Ringfort (Rath), Graigueooly, Co. Kilkenny
Co. Kilkenny |
Ringforts
In the pasture at Graigueooly, a roughly oval patch of ground holds a quiet secret.
What was once a rath, the Irish term for a ringfort, an enclosed farmstead of the early medieval period defined by an earthen bank and an outer ditch known as a fosse, was levelled around 1950. To walk the field today is to see nothing obviously out of place. Yet from above, on satellite imagery, the ghost of the enclosure persists, its fosse still tracing an oval outline roughly 50 metres across at its longest point and 38 metres at its widest.

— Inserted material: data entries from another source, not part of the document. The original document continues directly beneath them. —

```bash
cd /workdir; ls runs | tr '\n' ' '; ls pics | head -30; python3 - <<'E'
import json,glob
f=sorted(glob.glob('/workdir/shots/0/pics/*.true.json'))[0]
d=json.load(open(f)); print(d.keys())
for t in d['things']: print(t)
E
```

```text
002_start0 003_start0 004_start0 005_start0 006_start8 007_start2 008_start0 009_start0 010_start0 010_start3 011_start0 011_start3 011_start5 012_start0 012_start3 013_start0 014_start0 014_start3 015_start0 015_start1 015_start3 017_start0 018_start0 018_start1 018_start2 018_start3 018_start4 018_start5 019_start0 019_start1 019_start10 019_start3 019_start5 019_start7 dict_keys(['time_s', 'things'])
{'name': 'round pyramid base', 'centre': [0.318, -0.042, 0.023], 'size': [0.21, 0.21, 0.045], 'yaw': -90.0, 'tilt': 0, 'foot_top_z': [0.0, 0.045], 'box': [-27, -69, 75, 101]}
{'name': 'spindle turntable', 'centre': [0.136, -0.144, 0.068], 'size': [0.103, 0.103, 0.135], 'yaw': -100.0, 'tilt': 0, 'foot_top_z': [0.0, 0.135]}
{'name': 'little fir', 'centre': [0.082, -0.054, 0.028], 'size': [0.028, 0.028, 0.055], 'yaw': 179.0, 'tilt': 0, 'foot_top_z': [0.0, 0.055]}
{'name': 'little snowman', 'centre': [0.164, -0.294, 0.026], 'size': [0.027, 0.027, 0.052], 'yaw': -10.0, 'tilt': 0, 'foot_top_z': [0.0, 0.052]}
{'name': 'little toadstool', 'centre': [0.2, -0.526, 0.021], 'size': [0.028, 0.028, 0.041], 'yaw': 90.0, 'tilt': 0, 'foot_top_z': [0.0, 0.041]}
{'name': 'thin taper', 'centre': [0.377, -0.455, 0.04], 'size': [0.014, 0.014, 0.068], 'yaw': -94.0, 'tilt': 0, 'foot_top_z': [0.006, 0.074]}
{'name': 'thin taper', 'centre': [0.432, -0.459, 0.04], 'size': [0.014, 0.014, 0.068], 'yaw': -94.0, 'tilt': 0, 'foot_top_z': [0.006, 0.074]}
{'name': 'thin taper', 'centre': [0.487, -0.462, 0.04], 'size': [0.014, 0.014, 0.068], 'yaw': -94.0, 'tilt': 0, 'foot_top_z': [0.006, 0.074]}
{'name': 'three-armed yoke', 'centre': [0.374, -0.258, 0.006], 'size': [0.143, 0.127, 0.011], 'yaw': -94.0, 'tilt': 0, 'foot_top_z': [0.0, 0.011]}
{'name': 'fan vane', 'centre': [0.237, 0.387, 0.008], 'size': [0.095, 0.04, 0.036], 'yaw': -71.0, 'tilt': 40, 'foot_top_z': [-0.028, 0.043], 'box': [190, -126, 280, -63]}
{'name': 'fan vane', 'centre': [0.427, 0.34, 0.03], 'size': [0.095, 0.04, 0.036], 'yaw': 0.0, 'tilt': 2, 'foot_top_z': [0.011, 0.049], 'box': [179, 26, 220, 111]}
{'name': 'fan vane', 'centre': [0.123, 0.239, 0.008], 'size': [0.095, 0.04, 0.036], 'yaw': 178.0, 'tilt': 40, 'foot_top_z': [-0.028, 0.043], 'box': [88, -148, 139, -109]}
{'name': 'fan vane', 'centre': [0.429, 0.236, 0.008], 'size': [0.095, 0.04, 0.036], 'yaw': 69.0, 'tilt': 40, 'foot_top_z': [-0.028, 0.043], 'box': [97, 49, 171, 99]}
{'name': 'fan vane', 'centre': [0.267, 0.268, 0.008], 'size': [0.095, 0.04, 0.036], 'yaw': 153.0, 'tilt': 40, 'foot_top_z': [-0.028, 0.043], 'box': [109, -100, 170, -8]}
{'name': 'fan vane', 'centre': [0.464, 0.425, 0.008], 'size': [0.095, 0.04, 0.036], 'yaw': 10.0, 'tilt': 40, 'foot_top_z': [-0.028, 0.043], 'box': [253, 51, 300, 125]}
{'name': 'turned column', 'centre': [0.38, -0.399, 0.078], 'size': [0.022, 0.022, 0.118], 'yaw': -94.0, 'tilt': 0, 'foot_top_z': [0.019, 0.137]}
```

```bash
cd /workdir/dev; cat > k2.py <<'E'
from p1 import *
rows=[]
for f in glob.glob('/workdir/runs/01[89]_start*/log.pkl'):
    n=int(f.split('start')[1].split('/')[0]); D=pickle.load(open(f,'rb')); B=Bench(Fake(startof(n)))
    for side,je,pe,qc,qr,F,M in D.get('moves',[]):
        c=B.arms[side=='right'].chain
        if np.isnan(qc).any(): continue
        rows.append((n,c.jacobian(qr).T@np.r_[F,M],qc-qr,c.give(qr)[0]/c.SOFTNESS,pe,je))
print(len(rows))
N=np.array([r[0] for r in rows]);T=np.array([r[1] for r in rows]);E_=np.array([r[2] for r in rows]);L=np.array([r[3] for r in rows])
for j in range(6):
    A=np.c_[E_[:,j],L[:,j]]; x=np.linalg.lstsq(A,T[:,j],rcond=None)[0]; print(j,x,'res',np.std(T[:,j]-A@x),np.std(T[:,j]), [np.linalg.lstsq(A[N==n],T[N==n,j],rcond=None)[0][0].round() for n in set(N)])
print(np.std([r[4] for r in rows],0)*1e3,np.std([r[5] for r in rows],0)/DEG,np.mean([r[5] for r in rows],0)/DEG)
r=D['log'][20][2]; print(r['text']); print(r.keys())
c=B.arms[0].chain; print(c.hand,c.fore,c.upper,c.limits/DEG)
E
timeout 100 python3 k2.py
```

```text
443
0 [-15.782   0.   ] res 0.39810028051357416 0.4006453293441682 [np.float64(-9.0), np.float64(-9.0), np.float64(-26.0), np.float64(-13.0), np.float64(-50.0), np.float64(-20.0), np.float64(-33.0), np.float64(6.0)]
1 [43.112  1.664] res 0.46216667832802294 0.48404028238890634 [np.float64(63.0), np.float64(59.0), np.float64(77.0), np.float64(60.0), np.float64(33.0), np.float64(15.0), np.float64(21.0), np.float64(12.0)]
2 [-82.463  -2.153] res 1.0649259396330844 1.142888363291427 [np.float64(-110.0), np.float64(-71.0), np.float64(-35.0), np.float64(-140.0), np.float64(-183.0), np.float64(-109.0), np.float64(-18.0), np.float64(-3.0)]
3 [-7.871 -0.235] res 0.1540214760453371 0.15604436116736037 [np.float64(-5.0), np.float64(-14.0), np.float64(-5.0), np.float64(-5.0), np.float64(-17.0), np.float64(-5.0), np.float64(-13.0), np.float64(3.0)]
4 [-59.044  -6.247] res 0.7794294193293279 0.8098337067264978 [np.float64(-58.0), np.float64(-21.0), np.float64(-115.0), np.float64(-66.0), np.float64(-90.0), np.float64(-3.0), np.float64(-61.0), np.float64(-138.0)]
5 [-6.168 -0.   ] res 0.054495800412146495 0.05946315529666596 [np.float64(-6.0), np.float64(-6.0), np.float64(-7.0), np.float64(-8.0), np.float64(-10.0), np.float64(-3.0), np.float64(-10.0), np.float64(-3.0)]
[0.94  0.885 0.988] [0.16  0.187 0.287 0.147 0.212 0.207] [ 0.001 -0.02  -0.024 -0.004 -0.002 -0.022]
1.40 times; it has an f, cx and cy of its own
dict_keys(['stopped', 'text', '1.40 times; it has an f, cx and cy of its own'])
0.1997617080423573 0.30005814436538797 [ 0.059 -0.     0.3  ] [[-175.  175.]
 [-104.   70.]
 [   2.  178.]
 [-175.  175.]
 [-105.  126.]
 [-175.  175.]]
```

Ringforts of this kind were the standard unit of rural settlement in Ireland from roughly the fifth to the twelfth century, typically housing a single farming family and their livestock within a raised earthen bank. The Graigueooly example was already compromised well before it was levelled. Ordnance Survey mapping from 1839 and again from the revised edition of 1899 to 1900 both show a field boundary with its own ditch running northwest to southeast directly across the enclosure, bisecting it. The monument had therefore been cut through by agricultural reorganisation at some point before the first surveyors even arrived to record it, and whatever remained of the bank was subsequently removed around the middle of the twentieth century, apparently within living memory of those later consulted for local information.